Иногда во сне в комнату входит моя мама, иногда – вместе с папой, они бросаются ко мне, однажды был сон, когда меня спасал Вовка… Неважно. И каждое утро я с ужасом думаю – ну почему, почему мне снится этот сон?
Я ни разу не помышляла о самоубийстве. Я люблю жизнь и хочу жить. Я люблю Нику, тоскую без него, но это разные вещи. Тосковать и убивать себя ради кого-то – это разные вещи. Зачем мне это снится? Кто в моей голове придумывает такой кошмар? Какая-то неизвестная я? Или – что мне нравится больше – кто-то влезает в мою голову, пока я сплю и совершенно беспомощная, и рисует там такие картинки, черно-серыми красками, кто-то, обросший грязной шерстью, с хвостом, рогами… Увы, я не верю в мистику и потусторонние силы. В бога верю, в черта – нет.
* * *Я открыла глаза. Что это? Я – на том свете? Или я сплю? Я не ощущаю себя, своего тела. Я с трудом приподнялась. Нет, я еще сплю. Но почему мне так тягостно, муторно? Потому что я сплю… Но это другой сон, не про отвертку, еще страшнее… Другой, новый какой-то…

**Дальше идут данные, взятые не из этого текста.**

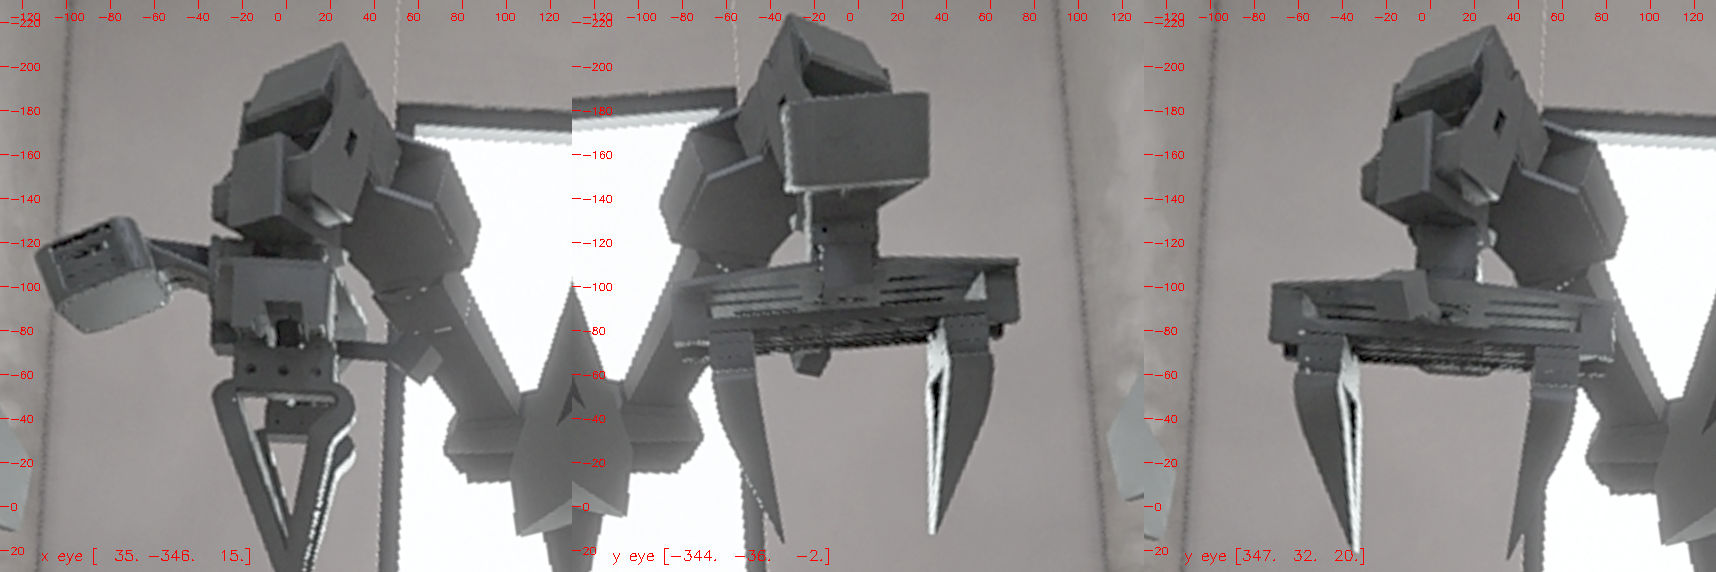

Никакой боли, пока я не шевелилась, не было. Сквозь мутную пелену я постепенно стала различать серые тени и бесформенные очертания вокруг себя. Потом я услышала сухой щелчок где-то сверху, и на меня что-то упало. Мокрое, и рассыпалось, тая. Ком мокрого снега. Он попал мне на веко, я перестала видеть, но зато почувствовала свой глаз. Затем лавиной ко мне стали возвращаться все остальные ощущения. Я провела сухим языком по шершавому нёбу, сглотнула пряную соленую слюну, и плотная горячая боль вдруг заполнила всю гортань и поползла вниз. Я ощутила странный острый запах, не похожий ни на что. Кроме талого снега и хвои, было еще что-то – запах детства, моих разбитых коленок…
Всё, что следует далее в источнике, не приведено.